Confrontés à l’explosion des volumes d’ordures à collecter et à traiter, les capitales africaines et leurs partenaires privés locaux et internationaux peinent à construire une filière intégrée et efficace. Un sujet crucial pour la santé en milieu urbain.

Cleaning days un samedi par mois à Dakar, suivi GPS des bennes, bacs et chariots de collecte à Casablanca, remplacement de la décharge d’Akouédo par un centre de traitement flambant neuf à Kossihouen, en périphérie d’Abidjan. Les grandes villes du continent multiplient les actions pour améliorer la gestion de leurs déchets.

Le problème est ancien, mais, avec le fort essor démographique et l’urbanisation qui en découle, il prend une dimension critique, véritable bombe à retardement.
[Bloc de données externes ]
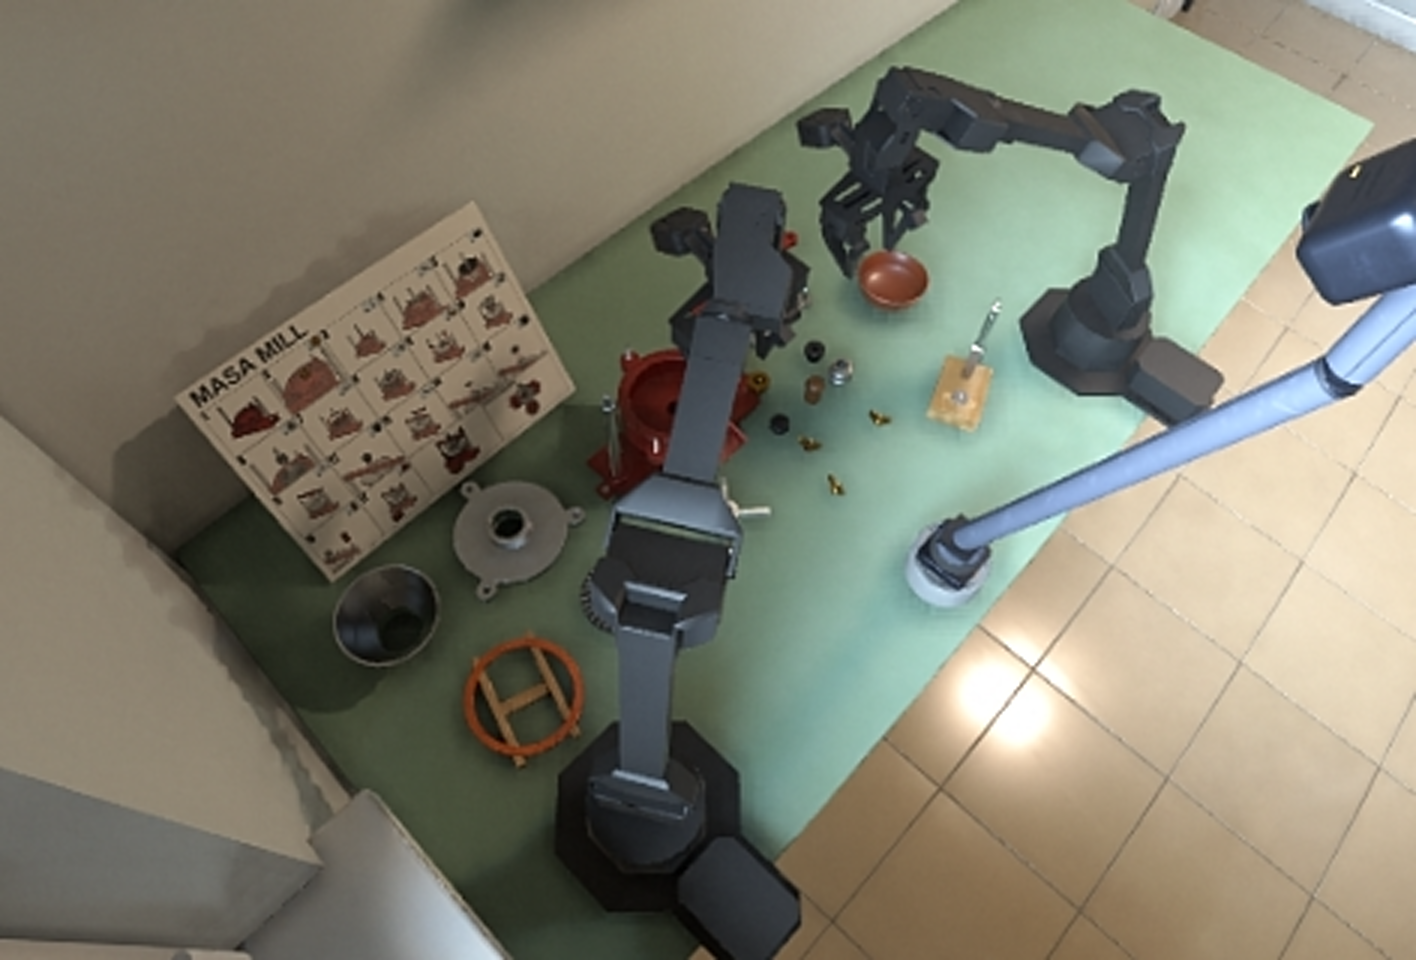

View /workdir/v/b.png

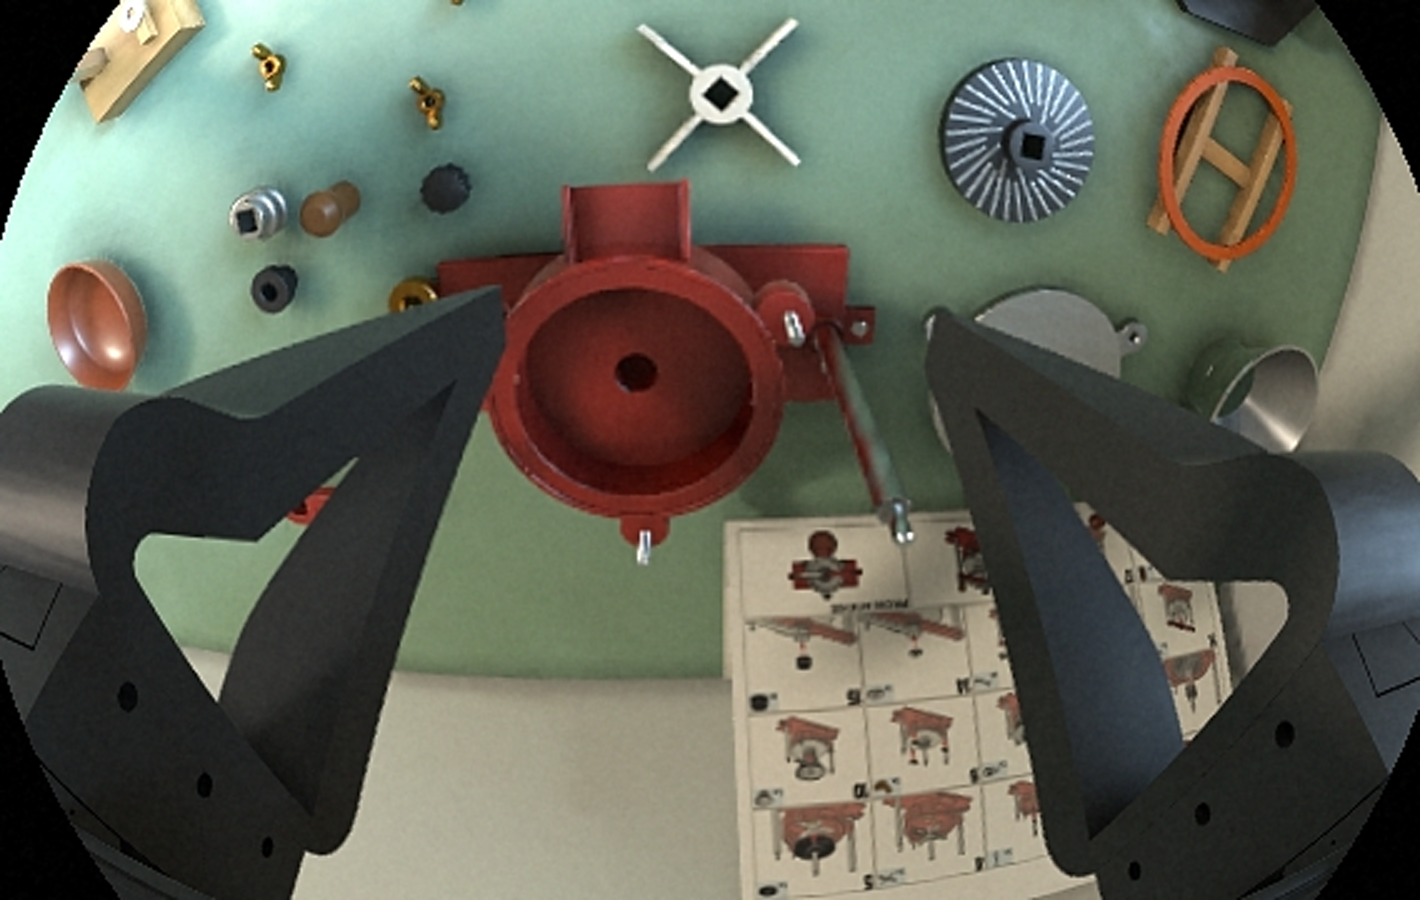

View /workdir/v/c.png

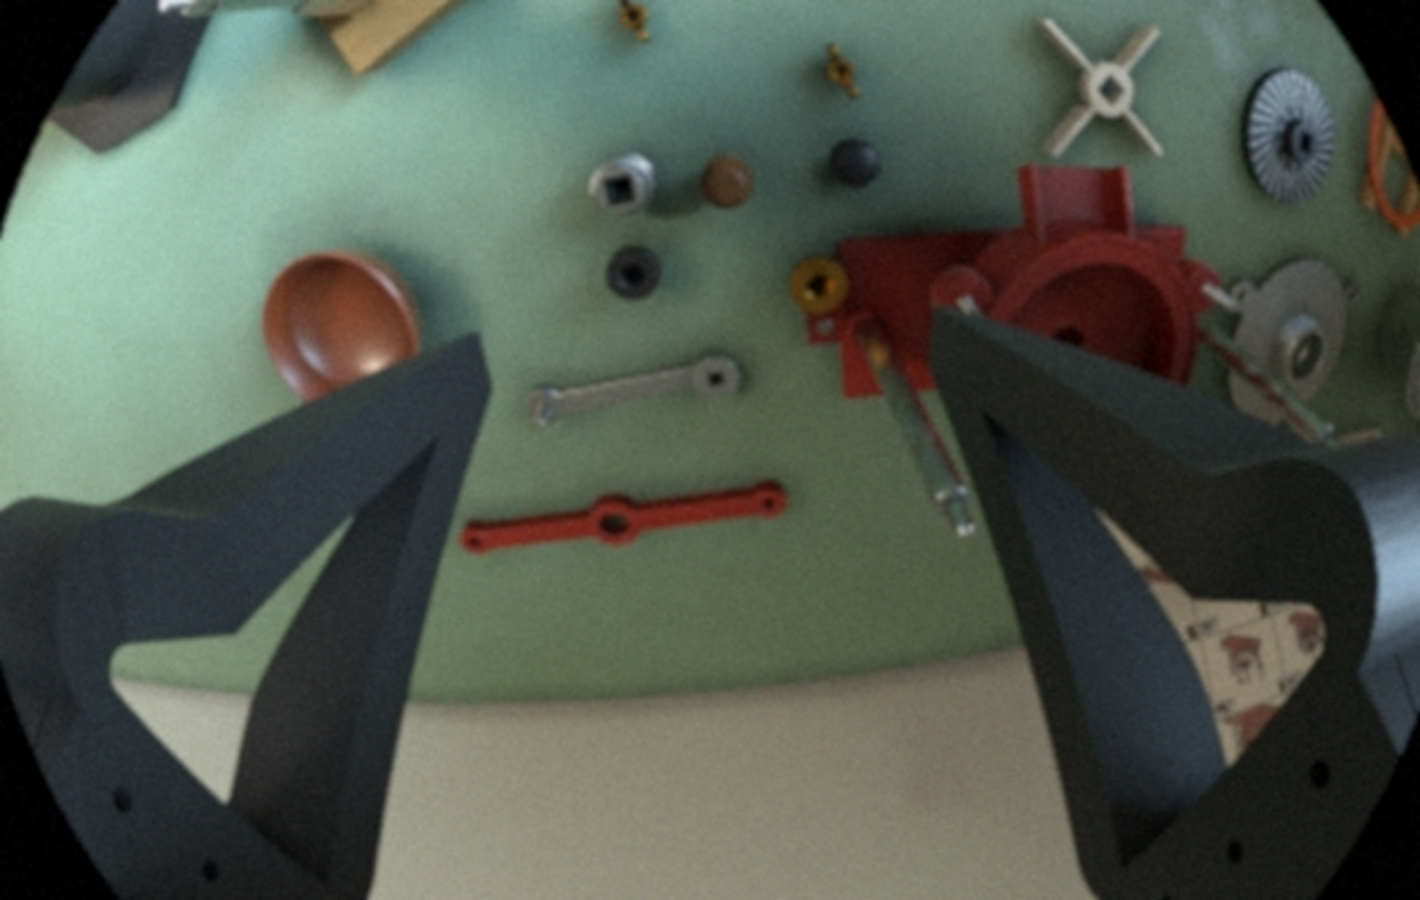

Si le volume de détritus produits en Afrique subsaharienne est le plus faible au monde (0,46 kg par habitant et par jour, contre 0,81 kg/hab. en Afrique du Nord), ce chiffre devrait tripler d’ici à 2050, selon un rapport de la Banque mondiale publié en 2018.

Une perspective alarmante, a souligné l’institution internationale, alors que la collecte et le traitement y sont déjà sous-dimensionnés et que le recyclage y demeure embryonnaire. D’où l’urgence pour les décideurs, États et collectivités, d’établir en partenariat avec les nombreux acteurs du secteur – entreprises locales et étrangères, associations et citoyens – le meilleur modèle de ­gestion des déchets. Un modèle qui reste à inventer.

Hautement sensible, surtout dans les capitales, le sujet des déchets est historiquement une compétence attribuée aux municipalités. Certaines, comme Alger, continuent à assumer entièrement cette responsabilité : dans les 57 communes de la wilaya, la collecte est réalisée par deux établissements publics à caractère industriel et commercial (Netcom et Extranet), d’autres sociétés publiques assurant le tri et le traitement.

« Kin la poubelle »

Mais ce modèle se raréfie avec le développement, depuis les années 1970, de partenariats public-privé. La gestion des déchets est ainsi majoritairement confiée au secteur privé au travers de différents contrats de délégation de service public. Pour la collecte, la durée des contrats s’étend généralement de cinq à sept ans, avec une rémunération selon le poids ou le volume obtenu. Les principaux acteurs sont soit des groupes étrangers, comme le libanais Averda, le français Derichebourg, le portugais Mota-Engil (via sa filiale ivoirienne Eco Eburnie), soit des acteurs locaux tels que le marocain Ozone (qui s’internationalise), le tunisien Socobat, les sénégalais UDE et Entracom, entre autres.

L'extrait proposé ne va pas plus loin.